Henry Holden Huss (June 21, 1862 in Newark, New Jersey - September 17, 1953 in New York City) was an American composer, pianist and music teacher. Huss grew up in New York City, the son of German immigrant parents. After studying piano and organ locally with a teacher who had trained at the Leipzig Conservatory, Huss traveled to Munich to study at the Royal Conservatory with Josef Rheinberger. His fellow students at the Royal Music School in Munich included Arthur Whiting and Horatio Parker. After graduating, he returned to the States and embarked on a career as a touring piano virtuoso. As a composer, he was regarded as one of the best of his generation by those who counted, but it was at a time when American composers could rarely get a hearing for their works.

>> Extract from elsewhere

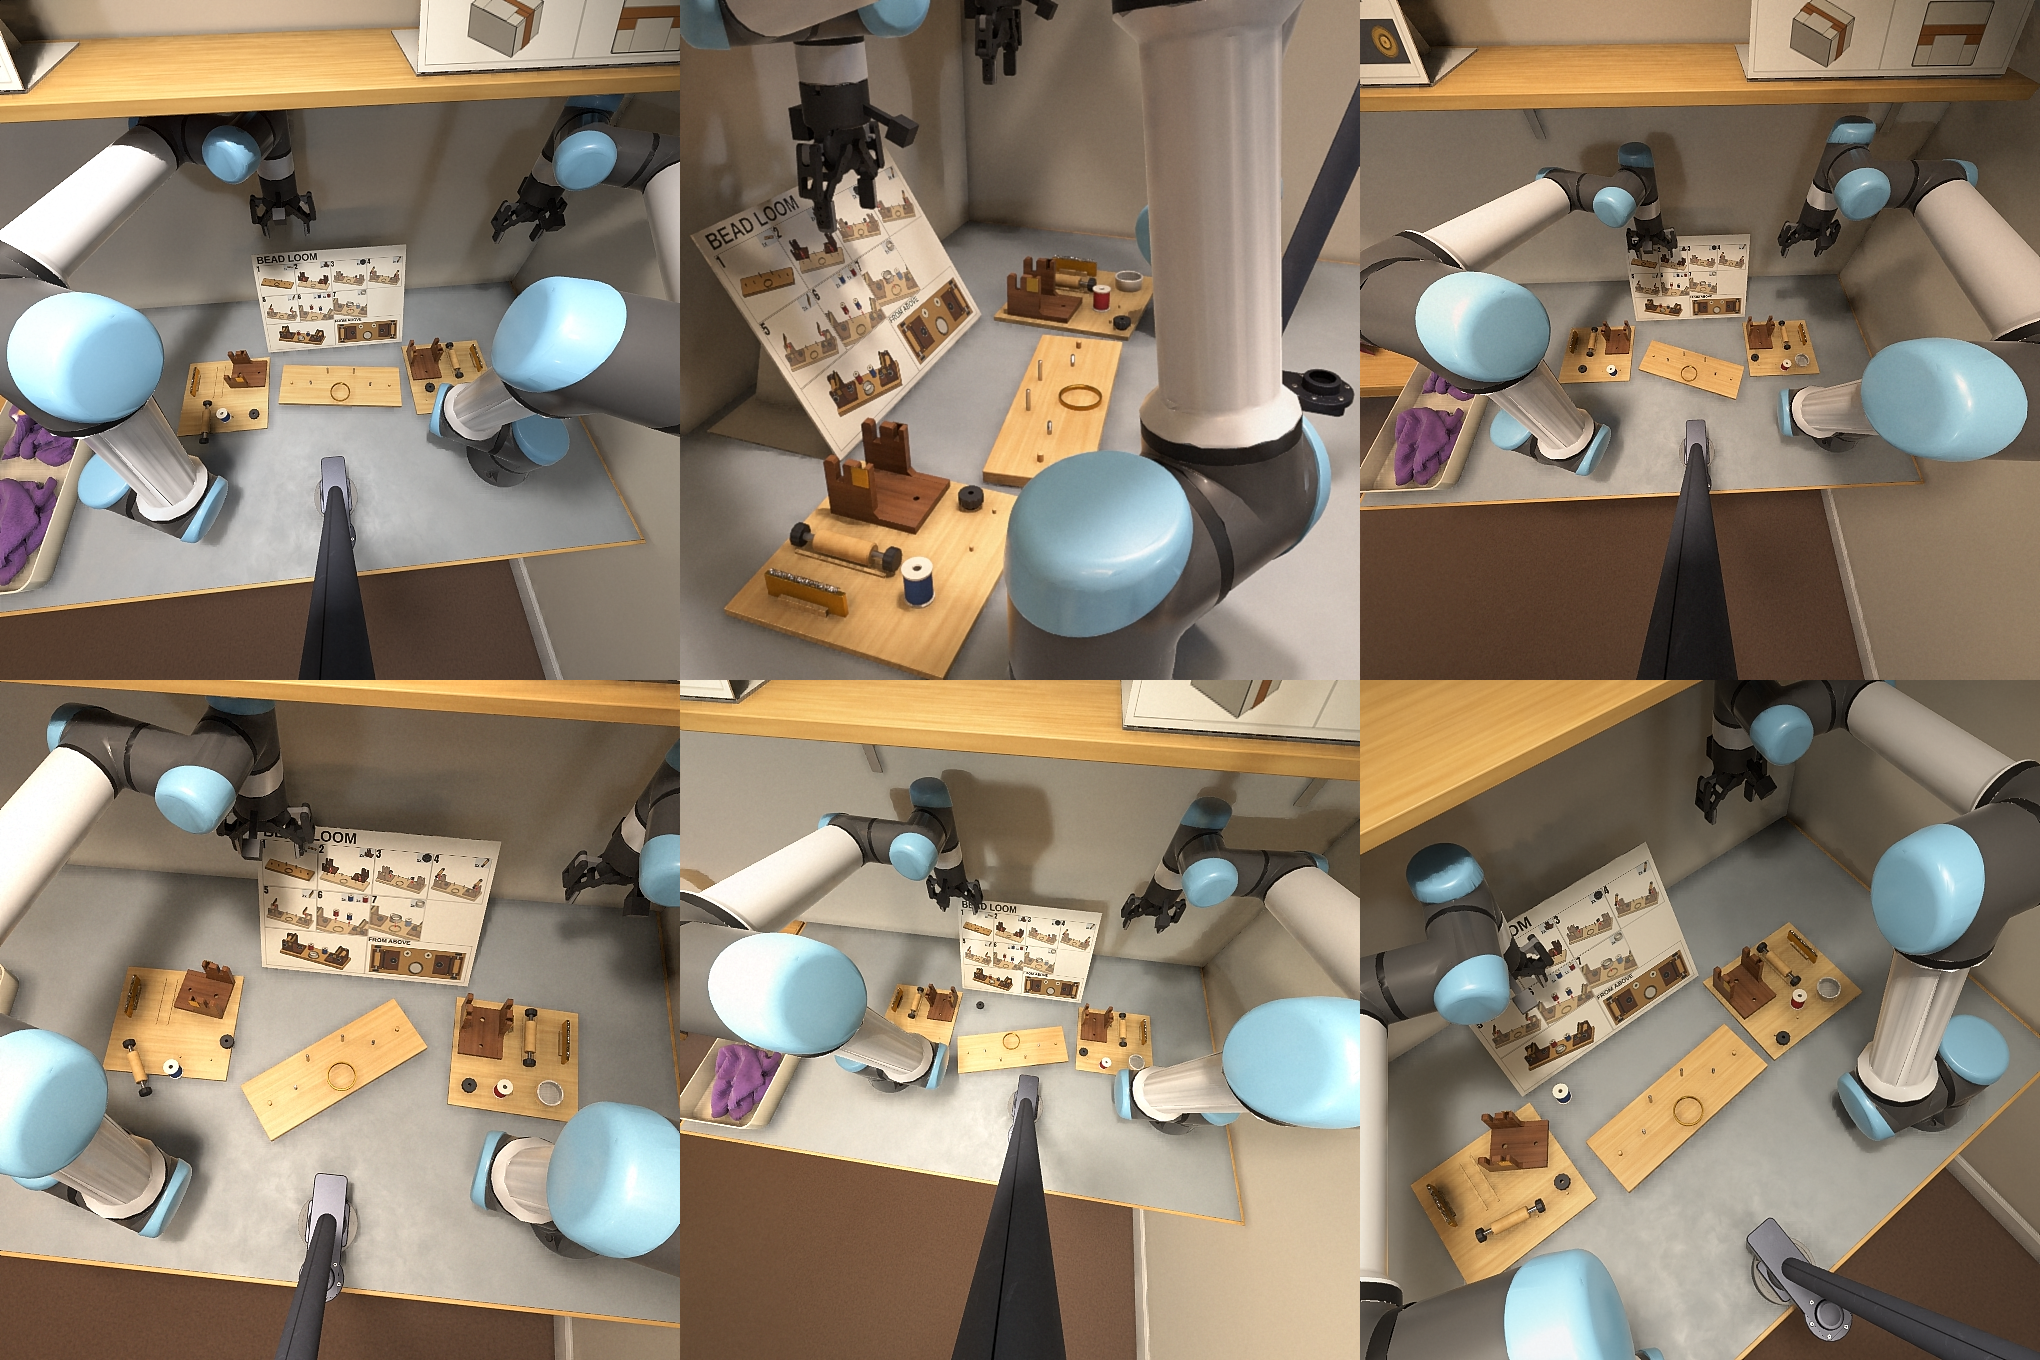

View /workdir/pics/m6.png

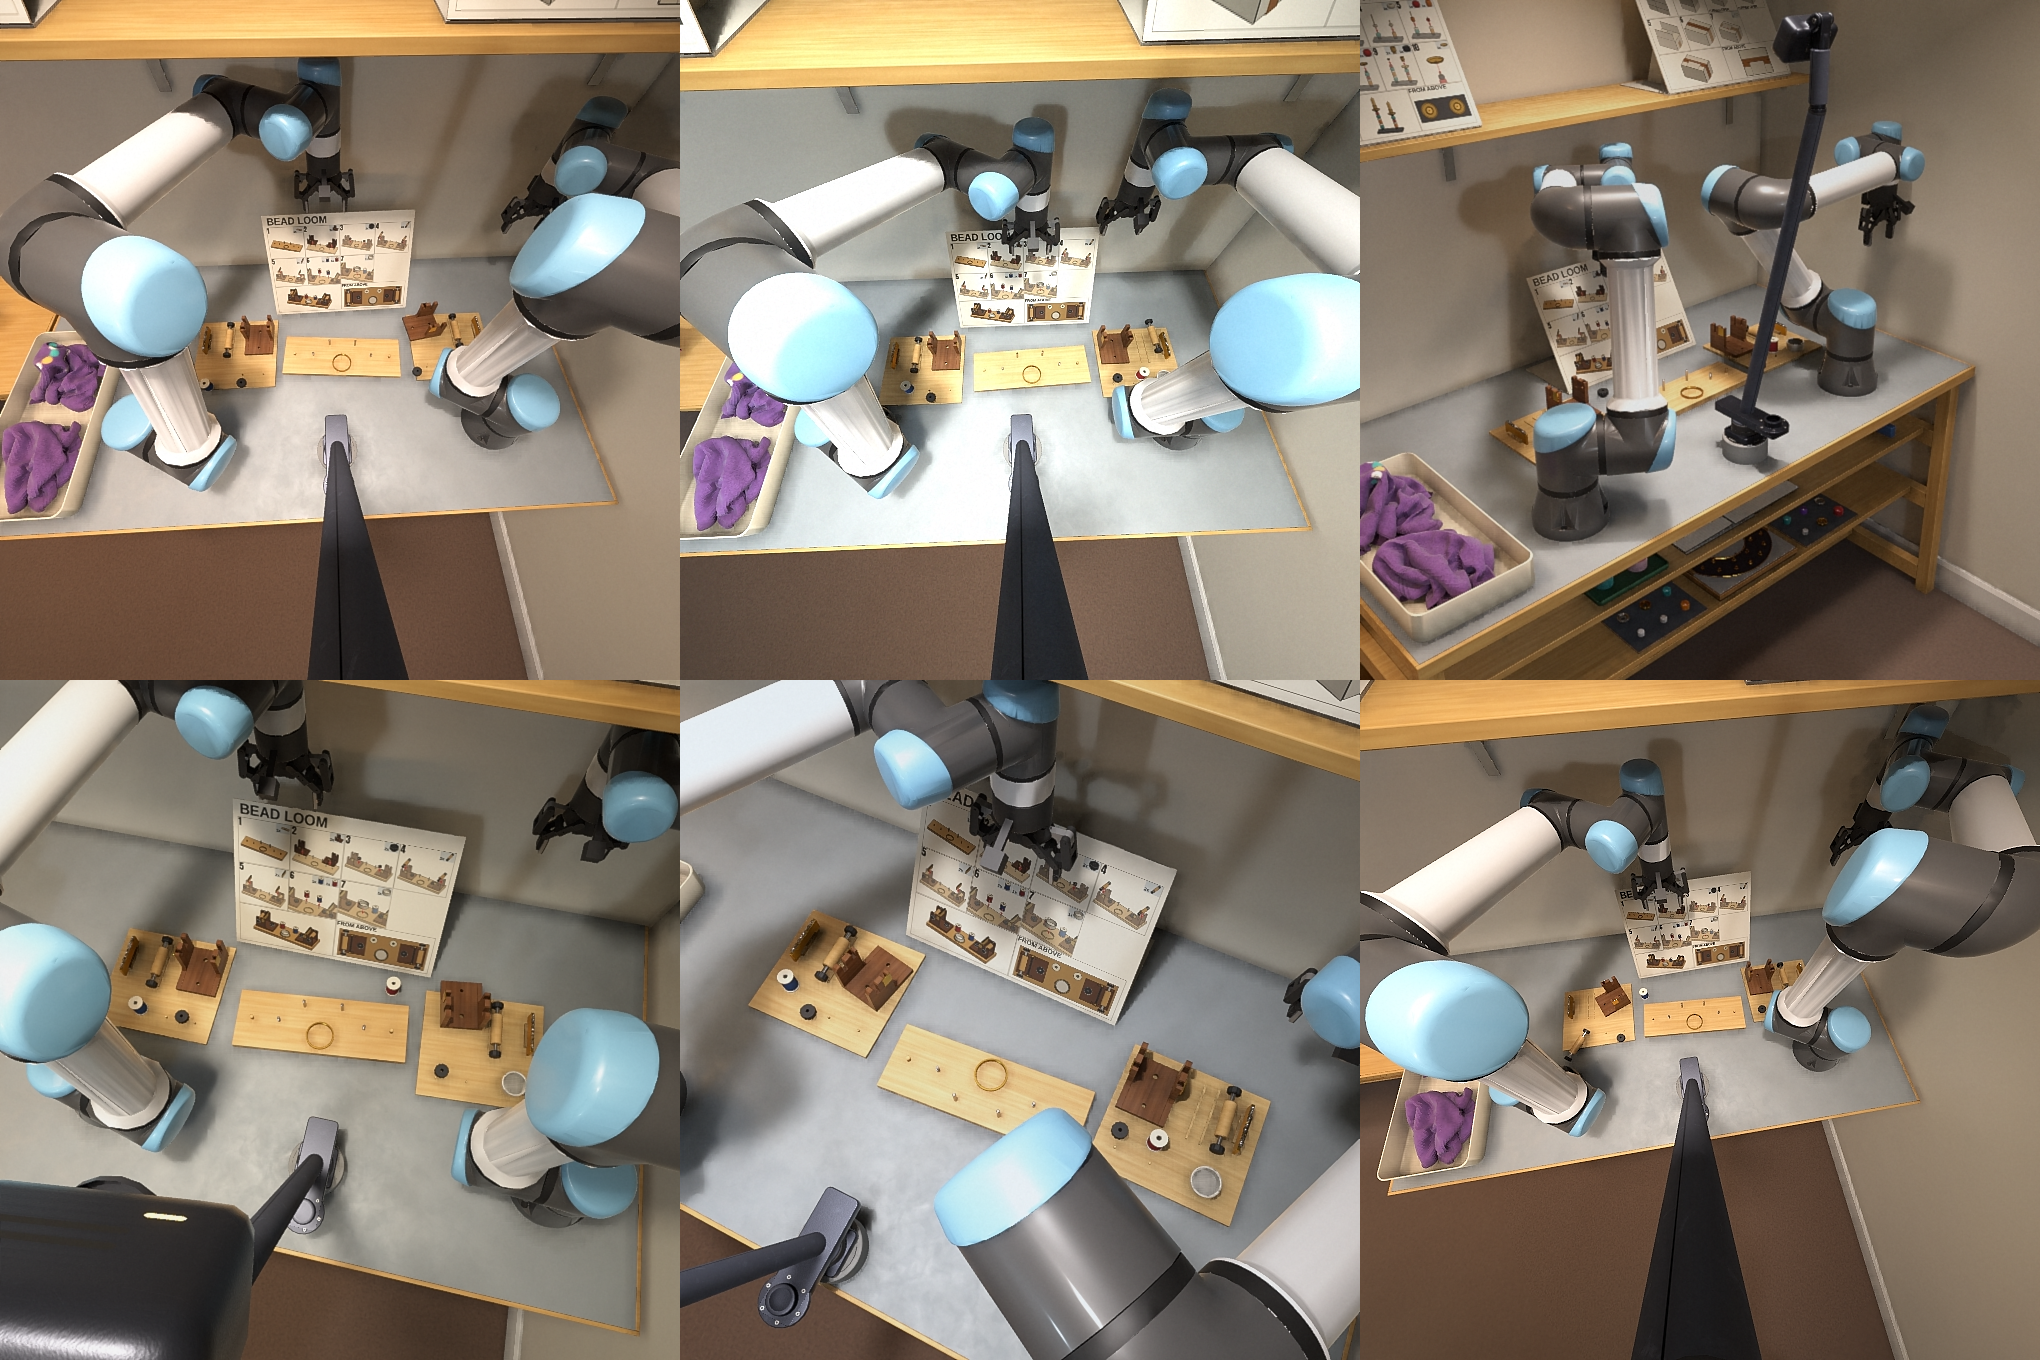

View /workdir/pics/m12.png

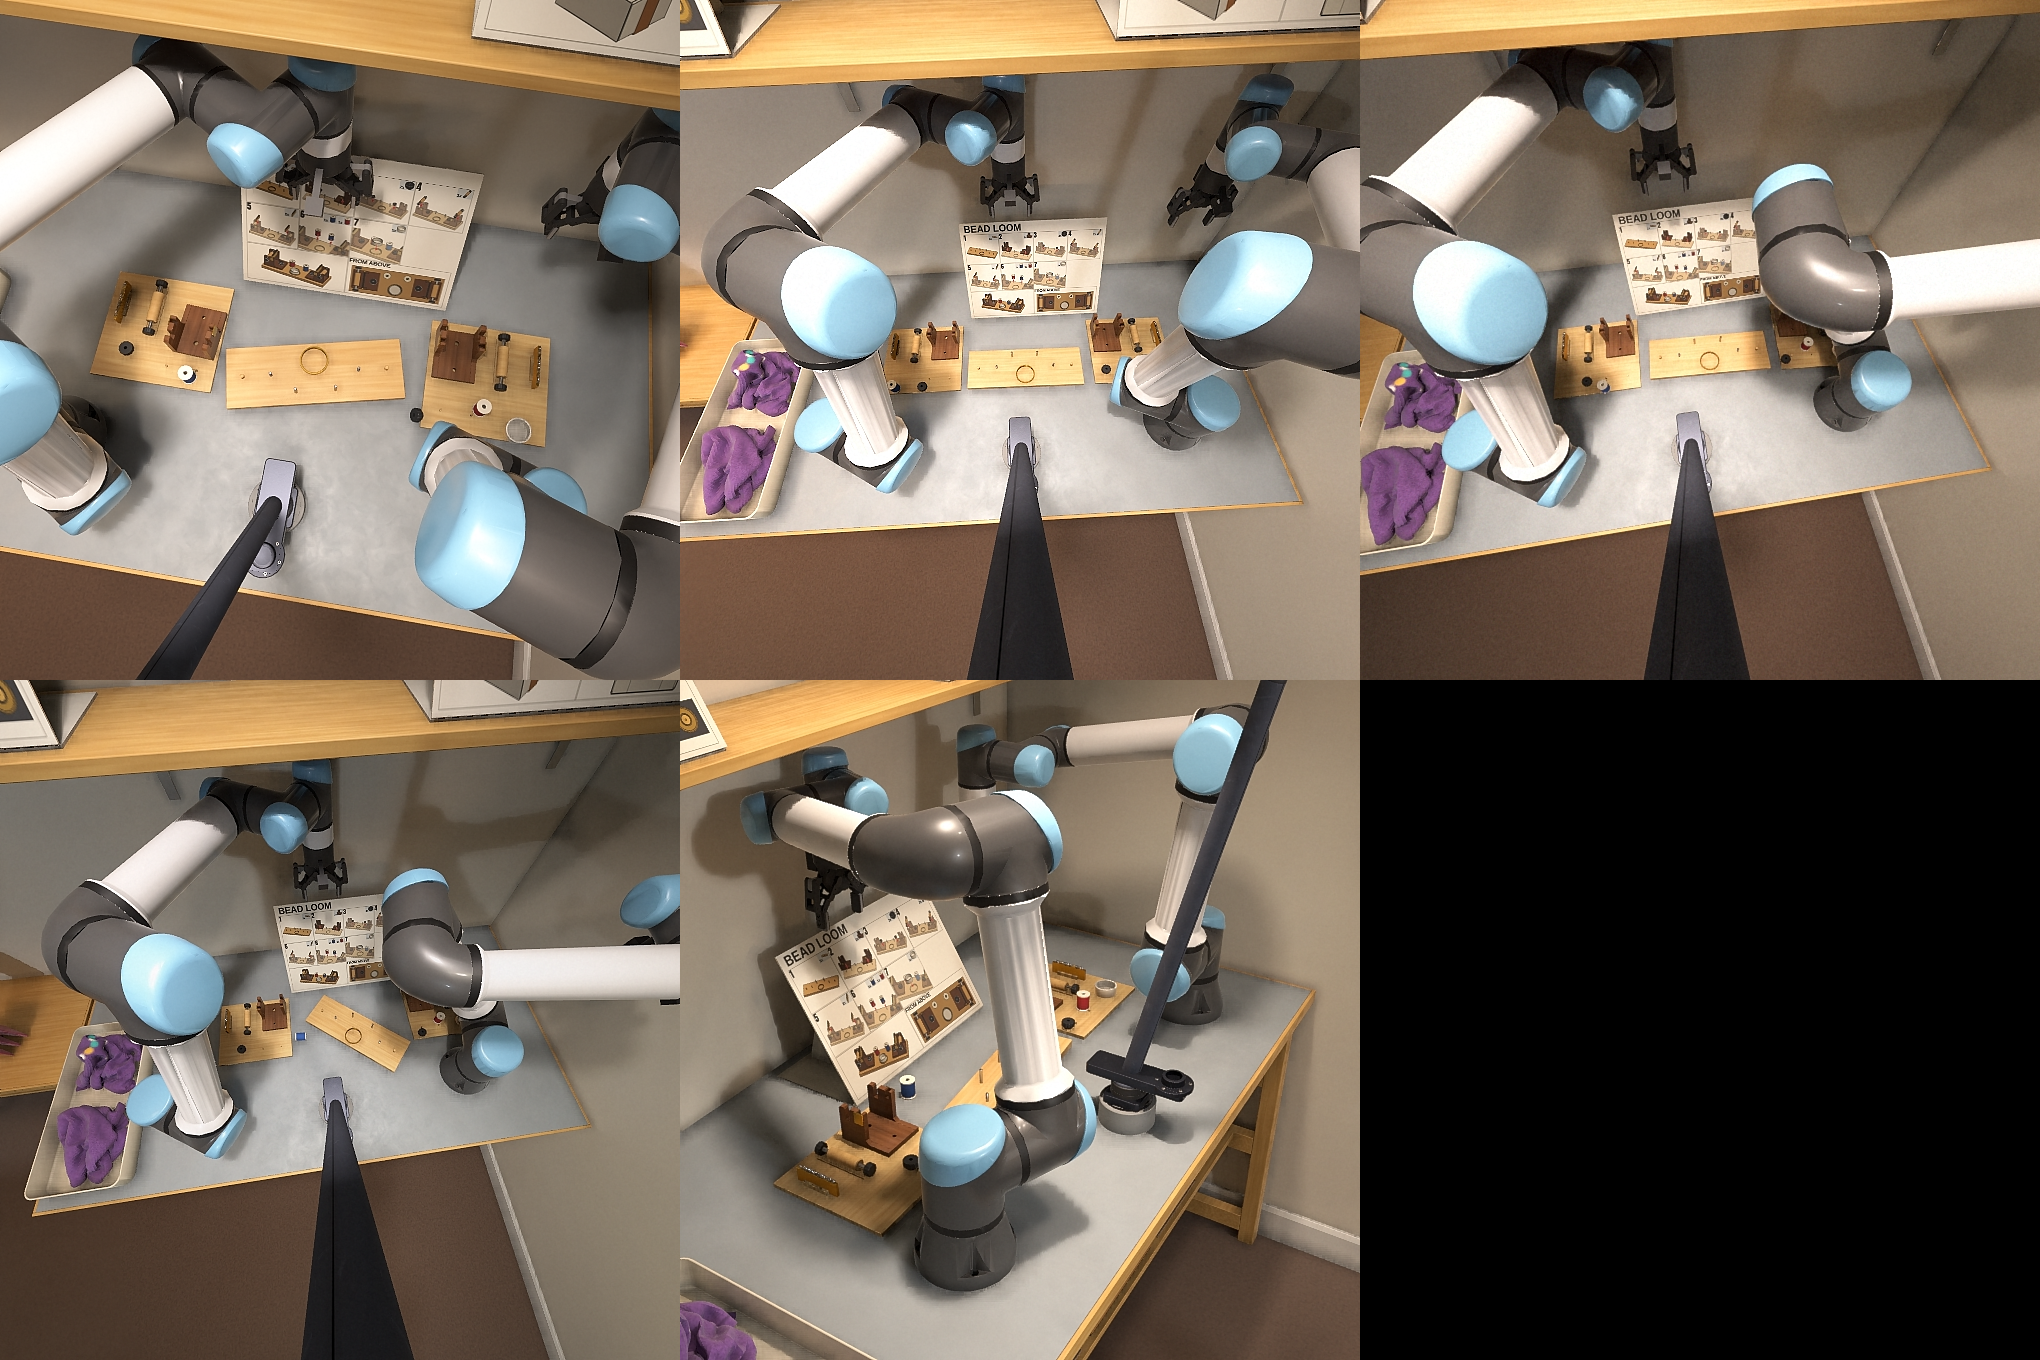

An exhaustive study of Huss' life and music, with a complete catalog of compositions, has been published: Henry Holden Huss: An American Composer's Life, by Gary A. Greene (1995, Scarecrow Press (Metuchen NJ and London)), ISBN 0-8108-2842-1.

His niece was philosopher Helen Huss Parkhurst.

== Works ==
His 1886 Piano Trio in D minor, Op. 23, subtitled "The Munich" and dedicated to Rheinberger, was premiered with considerable acclaim and a number of other performances followed. However, the work remained unpublished until 2008 when Edition Silvertrust brought out the world premiere edition. It was edited by Skyler Silvertrust and The Rawlins Piano Trio, who in 2004 made the world premiere recording of it. Huss' String Quartet, Op. 31, dedicated to Mrs. Frederick Coolidge, was published in 1921 by G. Schirmer Inc., New York, for the Society for the Publication of American Music (S.P.A.M.). Huss was a founder of the American Guild of Organists.

The British label Hyperion released a recording of his Piano Concerto in B major, Op. 10, as part of their Romantic Piano Concerto series.